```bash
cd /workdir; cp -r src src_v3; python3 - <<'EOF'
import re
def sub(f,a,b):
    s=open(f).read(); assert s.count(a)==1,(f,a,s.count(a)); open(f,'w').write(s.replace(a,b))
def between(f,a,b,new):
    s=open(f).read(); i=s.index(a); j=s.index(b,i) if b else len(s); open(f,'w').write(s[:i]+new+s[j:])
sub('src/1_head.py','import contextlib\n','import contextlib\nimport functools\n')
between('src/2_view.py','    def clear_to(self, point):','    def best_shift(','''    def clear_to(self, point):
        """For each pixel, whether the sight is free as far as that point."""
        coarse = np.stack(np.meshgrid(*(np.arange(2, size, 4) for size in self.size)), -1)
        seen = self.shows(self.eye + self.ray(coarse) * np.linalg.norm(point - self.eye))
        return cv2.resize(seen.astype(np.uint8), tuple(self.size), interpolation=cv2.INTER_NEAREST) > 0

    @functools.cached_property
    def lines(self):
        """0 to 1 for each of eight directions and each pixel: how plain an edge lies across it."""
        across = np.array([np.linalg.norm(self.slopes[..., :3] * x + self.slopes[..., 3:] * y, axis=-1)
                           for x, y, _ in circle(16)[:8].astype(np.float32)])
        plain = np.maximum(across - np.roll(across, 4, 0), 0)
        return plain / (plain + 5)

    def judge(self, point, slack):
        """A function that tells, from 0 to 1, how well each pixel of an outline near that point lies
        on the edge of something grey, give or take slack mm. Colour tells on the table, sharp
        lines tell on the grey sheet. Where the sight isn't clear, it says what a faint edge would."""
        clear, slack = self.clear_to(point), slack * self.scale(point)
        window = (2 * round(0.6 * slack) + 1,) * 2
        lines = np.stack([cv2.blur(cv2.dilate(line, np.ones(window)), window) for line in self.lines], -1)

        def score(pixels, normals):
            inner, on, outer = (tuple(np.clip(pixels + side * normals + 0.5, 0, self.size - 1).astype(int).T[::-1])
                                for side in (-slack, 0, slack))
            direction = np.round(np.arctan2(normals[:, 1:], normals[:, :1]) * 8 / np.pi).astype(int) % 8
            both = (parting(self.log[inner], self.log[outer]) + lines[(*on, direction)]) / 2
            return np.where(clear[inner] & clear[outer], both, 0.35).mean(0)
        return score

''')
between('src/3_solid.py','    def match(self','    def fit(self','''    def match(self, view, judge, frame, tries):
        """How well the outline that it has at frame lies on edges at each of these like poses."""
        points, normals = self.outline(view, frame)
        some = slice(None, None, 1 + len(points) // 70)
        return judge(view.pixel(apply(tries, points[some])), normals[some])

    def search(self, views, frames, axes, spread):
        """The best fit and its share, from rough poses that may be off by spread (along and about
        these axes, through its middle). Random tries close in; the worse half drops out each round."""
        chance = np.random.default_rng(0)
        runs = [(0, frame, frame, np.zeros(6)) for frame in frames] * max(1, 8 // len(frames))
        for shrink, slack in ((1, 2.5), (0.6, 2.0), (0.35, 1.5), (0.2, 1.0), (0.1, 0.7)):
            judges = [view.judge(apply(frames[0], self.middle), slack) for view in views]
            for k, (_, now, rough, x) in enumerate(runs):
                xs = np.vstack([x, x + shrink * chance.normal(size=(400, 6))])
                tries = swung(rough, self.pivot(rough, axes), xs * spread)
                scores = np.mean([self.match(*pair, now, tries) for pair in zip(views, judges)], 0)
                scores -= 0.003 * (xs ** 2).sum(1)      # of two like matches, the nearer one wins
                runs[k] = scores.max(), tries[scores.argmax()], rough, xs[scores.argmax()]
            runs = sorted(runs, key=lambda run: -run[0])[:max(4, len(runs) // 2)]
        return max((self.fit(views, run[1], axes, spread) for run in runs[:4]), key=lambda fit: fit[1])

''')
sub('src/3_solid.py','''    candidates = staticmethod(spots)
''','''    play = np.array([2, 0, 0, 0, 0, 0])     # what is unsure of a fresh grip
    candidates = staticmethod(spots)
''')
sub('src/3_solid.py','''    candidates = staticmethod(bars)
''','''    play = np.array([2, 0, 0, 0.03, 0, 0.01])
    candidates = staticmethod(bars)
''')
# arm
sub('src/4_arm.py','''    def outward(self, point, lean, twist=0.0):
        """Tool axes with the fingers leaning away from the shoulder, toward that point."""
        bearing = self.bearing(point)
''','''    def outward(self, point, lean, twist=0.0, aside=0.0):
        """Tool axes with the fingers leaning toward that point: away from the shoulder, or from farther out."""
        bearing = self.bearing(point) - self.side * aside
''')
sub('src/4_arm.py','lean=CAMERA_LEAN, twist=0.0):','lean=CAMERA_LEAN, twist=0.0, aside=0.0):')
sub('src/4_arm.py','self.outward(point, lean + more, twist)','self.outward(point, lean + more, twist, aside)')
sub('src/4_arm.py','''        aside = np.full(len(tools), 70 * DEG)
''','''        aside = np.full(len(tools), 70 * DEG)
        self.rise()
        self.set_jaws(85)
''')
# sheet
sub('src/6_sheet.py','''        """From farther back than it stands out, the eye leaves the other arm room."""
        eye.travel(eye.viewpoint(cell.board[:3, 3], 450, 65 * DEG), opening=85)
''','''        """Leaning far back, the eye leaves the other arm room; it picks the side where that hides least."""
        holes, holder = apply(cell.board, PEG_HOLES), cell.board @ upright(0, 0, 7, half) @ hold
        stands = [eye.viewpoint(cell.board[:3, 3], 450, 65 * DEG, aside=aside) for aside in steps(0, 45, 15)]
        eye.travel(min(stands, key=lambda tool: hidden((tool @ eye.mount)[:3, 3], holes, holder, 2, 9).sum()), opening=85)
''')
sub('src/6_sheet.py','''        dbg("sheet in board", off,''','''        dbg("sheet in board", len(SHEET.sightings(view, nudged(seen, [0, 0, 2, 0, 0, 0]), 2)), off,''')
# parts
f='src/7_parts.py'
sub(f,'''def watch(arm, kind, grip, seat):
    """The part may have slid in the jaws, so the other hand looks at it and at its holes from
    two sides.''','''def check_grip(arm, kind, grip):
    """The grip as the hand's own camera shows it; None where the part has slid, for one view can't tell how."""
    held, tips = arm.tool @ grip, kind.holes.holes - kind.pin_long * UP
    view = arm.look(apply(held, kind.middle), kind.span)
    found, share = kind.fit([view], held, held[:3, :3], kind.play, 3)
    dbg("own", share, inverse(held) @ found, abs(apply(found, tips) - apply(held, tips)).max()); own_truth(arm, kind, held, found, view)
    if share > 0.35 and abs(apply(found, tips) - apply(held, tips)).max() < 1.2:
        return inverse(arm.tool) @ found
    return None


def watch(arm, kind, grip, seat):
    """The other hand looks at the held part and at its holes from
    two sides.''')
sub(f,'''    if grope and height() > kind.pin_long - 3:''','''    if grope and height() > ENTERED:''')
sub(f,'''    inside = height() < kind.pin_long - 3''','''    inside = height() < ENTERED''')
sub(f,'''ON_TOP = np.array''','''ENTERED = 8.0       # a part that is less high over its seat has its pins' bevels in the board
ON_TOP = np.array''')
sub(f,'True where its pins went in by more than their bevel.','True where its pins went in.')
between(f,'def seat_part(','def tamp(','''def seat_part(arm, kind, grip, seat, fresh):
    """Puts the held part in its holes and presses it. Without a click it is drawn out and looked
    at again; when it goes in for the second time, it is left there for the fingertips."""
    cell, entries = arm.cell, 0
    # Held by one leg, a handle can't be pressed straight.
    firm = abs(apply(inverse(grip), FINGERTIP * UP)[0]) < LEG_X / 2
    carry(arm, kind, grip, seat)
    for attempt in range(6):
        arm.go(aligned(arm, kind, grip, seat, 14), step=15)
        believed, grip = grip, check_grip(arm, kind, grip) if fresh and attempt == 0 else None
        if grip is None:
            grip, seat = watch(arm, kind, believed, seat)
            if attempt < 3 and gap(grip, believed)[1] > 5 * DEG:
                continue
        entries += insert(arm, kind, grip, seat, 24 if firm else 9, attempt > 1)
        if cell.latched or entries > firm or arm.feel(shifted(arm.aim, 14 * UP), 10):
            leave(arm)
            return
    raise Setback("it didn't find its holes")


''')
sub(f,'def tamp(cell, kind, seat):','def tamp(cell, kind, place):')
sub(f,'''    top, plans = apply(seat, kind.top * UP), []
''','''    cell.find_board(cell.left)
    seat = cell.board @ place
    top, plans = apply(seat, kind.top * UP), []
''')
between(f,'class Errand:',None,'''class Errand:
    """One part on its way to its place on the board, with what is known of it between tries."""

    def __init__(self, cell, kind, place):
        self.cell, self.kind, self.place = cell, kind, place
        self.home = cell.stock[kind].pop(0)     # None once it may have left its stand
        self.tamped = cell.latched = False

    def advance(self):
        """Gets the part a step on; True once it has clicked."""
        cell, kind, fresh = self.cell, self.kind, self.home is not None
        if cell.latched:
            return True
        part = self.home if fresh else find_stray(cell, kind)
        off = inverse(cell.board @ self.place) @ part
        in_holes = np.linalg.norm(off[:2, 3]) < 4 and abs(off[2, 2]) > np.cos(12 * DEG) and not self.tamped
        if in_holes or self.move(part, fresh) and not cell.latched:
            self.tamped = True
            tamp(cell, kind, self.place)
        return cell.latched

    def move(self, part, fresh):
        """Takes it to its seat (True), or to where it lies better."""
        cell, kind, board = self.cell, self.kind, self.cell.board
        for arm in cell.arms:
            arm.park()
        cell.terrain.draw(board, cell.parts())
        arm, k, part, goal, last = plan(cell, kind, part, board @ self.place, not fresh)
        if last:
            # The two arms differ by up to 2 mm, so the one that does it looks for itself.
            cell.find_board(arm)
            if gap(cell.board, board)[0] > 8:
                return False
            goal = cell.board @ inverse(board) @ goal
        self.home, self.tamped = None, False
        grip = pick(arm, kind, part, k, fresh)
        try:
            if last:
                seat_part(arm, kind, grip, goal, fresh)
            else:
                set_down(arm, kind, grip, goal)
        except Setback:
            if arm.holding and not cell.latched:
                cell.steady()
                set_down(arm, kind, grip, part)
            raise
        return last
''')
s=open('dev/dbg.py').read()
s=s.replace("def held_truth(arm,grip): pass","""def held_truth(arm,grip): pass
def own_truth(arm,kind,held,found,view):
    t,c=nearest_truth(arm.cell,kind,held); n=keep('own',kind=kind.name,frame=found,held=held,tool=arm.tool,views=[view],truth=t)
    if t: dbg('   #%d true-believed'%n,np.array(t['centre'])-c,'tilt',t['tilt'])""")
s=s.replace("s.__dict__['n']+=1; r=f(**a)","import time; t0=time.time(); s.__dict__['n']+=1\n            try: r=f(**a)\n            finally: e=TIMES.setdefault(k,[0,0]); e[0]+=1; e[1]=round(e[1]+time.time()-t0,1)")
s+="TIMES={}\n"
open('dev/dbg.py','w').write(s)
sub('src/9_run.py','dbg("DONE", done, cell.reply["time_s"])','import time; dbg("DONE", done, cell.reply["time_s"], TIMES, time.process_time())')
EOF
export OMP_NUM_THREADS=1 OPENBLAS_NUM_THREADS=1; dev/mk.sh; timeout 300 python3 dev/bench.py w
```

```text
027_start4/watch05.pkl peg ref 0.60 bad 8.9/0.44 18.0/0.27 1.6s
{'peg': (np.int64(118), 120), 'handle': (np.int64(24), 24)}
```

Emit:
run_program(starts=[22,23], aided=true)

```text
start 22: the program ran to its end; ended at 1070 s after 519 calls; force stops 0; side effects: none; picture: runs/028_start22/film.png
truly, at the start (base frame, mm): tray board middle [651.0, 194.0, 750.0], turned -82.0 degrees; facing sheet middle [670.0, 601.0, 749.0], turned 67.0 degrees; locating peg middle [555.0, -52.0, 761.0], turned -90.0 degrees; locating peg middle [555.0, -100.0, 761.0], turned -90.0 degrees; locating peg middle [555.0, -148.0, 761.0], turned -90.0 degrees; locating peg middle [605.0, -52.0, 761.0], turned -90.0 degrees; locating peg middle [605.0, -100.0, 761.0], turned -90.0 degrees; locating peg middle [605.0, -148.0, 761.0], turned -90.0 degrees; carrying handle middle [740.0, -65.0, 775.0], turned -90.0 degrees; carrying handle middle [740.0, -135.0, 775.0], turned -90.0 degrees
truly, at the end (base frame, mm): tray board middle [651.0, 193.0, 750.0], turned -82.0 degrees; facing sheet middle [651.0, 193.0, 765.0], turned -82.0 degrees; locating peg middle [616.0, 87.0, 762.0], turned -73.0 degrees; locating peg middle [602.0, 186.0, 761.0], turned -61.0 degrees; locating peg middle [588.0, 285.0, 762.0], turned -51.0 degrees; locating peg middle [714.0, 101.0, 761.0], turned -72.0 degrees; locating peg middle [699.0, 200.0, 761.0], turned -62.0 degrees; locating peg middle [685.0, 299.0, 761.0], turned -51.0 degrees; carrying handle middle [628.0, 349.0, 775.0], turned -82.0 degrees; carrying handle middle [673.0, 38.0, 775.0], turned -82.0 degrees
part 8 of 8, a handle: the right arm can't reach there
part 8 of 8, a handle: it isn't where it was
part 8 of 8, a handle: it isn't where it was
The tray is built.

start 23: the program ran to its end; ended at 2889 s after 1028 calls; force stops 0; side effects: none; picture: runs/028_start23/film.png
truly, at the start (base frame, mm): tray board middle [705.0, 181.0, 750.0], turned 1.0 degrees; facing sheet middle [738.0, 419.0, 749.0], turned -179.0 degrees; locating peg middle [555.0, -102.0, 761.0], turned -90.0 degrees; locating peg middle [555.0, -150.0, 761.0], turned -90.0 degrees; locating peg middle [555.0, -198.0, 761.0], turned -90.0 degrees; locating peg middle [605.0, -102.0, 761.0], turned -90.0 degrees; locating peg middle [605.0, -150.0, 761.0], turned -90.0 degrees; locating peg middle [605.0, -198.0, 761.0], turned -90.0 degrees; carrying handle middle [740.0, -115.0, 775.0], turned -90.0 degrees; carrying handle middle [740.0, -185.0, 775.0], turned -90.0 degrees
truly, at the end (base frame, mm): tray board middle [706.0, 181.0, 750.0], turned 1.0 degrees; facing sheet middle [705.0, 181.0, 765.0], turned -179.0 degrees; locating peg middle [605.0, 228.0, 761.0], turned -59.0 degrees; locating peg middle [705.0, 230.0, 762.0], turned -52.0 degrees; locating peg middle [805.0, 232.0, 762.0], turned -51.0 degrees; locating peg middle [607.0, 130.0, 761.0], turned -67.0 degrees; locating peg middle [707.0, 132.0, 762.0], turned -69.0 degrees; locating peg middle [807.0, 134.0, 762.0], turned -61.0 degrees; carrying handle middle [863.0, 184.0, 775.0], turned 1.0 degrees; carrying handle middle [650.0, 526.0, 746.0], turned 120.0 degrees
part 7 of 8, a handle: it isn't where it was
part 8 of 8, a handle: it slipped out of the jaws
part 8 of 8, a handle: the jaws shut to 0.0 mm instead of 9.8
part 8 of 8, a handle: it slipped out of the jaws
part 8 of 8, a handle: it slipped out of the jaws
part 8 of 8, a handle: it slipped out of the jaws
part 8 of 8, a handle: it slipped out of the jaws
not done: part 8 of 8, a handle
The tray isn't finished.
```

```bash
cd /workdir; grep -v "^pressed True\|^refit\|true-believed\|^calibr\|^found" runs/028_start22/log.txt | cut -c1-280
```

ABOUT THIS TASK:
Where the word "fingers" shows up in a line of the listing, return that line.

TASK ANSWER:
        """Tool axes with the fingers leaning away from the shoulder, toward that point."""
        """Tool axes with the fingers leaning toward that point: away from the shoulder, or from farther out."""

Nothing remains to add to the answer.